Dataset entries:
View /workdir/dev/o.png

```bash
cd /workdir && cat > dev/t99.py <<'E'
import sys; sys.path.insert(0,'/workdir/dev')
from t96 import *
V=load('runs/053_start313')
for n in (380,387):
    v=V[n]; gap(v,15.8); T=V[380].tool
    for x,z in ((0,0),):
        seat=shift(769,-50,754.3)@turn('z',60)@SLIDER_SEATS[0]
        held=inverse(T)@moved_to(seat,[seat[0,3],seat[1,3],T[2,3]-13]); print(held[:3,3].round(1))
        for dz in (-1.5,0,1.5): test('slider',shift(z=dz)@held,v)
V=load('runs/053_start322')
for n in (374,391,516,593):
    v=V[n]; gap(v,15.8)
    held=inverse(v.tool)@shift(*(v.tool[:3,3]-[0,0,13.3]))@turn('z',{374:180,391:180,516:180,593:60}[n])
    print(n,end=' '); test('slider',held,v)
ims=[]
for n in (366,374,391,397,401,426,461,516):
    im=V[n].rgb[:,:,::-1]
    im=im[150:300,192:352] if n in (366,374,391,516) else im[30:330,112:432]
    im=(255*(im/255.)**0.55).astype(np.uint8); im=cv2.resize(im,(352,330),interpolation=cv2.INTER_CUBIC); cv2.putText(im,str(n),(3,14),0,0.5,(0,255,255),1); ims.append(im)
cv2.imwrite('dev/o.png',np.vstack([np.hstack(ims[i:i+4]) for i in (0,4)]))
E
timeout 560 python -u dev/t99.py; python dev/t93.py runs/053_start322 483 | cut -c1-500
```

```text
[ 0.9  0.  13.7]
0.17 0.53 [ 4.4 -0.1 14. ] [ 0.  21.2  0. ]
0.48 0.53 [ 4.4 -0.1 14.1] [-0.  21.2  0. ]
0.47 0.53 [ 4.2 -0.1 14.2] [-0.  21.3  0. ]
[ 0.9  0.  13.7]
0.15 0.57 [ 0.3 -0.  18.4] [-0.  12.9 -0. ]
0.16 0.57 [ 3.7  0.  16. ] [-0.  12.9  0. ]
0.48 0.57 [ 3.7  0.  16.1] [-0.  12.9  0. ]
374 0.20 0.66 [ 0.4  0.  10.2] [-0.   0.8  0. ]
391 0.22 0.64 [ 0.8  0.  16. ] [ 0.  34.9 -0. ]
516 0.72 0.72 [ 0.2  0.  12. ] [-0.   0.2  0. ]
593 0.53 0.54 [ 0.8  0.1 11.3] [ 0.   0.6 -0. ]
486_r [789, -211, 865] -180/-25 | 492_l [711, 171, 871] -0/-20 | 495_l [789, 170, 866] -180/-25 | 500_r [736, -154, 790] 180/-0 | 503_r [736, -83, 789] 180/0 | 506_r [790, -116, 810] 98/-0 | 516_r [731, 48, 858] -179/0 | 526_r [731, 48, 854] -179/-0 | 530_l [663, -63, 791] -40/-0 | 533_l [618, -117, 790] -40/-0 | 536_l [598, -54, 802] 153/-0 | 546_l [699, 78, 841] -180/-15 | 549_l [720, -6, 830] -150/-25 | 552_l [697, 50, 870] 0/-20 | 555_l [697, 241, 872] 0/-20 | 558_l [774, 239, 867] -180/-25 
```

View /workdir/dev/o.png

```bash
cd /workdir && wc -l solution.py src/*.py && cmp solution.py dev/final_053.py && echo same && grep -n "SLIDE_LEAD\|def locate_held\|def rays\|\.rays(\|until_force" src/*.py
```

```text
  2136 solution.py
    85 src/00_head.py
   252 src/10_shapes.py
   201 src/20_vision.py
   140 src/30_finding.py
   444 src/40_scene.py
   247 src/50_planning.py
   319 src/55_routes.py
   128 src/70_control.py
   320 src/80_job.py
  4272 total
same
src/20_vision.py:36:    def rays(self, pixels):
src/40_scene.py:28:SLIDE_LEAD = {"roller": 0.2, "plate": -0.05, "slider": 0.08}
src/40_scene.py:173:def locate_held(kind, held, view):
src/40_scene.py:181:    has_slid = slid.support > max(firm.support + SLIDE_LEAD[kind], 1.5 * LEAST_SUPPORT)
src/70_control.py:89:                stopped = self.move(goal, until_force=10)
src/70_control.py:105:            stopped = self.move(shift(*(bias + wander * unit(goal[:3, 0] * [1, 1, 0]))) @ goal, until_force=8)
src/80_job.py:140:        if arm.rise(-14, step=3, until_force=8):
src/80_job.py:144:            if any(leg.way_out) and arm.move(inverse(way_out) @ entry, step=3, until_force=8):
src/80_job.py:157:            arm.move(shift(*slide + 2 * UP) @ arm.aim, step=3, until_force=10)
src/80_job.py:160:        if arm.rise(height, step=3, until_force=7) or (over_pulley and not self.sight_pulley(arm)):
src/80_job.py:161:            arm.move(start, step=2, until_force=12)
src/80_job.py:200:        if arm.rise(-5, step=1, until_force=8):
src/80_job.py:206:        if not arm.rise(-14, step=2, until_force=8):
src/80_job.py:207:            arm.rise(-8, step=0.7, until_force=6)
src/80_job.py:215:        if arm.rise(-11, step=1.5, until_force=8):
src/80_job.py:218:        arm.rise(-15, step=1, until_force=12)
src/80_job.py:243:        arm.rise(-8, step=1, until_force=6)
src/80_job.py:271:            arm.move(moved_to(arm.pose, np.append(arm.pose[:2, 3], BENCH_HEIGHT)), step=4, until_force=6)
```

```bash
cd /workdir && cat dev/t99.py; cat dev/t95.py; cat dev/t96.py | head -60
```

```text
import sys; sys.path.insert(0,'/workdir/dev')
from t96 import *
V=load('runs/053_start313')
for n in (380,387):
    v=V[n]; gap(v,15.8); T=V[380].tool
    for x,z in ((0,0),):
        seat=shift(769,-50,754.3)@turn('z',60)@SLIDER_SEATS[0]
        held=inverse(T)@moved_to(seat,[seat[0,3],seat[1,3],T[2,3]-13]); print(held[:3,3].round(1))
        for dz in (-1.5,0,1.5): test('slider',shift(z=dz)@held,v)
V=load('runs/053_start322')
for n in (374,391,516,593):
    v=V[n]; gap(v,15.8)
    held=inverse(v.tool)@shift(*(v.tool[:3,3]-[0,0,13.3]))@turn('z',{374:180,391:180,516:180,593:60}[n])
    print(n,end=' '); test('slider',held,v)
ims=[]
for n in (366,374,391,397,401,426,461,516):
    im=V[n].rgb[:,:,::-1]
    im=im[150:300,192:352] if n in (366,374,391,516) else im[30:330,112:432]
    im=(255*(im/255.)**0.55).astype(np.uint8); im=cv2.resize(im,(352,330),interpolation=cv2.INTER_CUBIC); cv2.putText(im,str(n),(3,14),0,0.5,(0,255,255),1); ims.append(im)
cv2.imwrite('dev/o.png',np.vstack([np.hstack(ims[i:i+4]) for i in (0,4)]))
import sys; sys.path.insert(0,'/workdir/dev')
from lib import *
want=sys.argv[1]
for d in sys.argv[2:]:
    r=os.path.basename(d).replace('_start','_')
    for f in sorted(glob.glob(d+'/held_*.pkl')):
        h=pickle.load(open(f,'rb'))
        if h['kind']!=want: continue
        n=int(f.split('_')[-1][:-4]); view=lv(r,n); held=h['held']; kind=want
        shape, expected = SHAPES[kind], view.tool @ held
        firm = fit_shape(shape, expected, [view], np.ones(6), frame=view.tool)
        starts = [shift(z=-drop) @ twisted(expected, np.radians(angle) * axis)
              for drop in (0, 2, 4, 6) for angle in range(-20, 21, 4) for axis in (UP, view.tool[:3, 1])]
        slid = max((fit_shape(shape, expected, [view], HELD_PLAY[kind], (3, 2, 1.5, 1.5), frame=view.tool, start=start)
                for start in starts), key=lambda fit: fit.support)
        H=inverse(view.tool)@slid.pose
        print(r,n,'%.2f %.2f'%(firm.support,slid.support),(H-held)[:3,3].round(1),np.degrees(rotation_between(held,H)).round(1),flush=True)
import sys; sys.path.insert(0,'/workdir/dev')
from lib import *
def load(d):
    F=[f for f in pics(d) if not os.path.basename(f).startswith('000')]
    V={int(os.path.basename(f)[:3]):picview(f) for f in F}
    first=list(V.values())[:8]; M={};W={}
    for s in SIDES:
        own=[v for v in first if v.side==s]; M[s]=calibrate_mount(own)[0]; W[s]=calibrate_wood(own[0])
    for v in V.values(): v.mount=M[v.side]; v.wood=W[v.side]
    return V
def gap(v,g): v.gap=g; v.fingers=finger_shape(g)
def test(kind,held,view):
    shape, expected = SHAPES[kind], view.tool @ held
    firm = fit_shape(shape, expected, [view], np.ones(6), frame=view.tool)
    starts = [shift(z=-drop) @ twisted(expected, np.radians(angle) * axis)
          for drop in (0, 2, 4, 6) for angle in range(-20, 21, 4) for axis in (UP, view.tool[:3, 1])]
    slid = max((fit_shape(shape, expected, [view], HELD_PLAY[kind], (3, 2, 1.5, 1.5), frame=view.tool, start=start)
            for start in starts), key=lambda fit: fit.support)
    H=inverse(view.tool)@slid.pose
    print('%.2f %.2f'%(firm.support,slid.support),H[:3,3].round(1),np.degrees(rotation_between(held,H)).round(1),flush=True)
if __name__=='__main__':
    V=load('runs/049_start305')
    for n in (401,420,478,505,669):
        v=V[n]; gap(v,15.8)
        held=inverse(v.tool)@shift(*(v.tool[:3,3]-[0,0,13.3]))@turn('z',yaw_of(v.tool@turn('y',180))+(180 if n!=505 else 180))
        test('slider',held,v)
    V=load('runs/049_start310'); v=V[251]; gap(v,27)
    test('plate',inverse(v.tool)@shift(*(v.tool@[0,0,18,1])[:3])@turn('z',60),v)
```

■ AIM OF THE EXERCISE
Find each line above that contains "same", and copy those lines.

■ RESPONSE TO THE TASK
cd /workdir && wc -l solution.py src/*.py && cmp solution.py dev/final_053.py && echo same && grep -n "SLIDE_LEAD\|def locate_held\|def rays\|\.rays(\|until_force" src/*.py
same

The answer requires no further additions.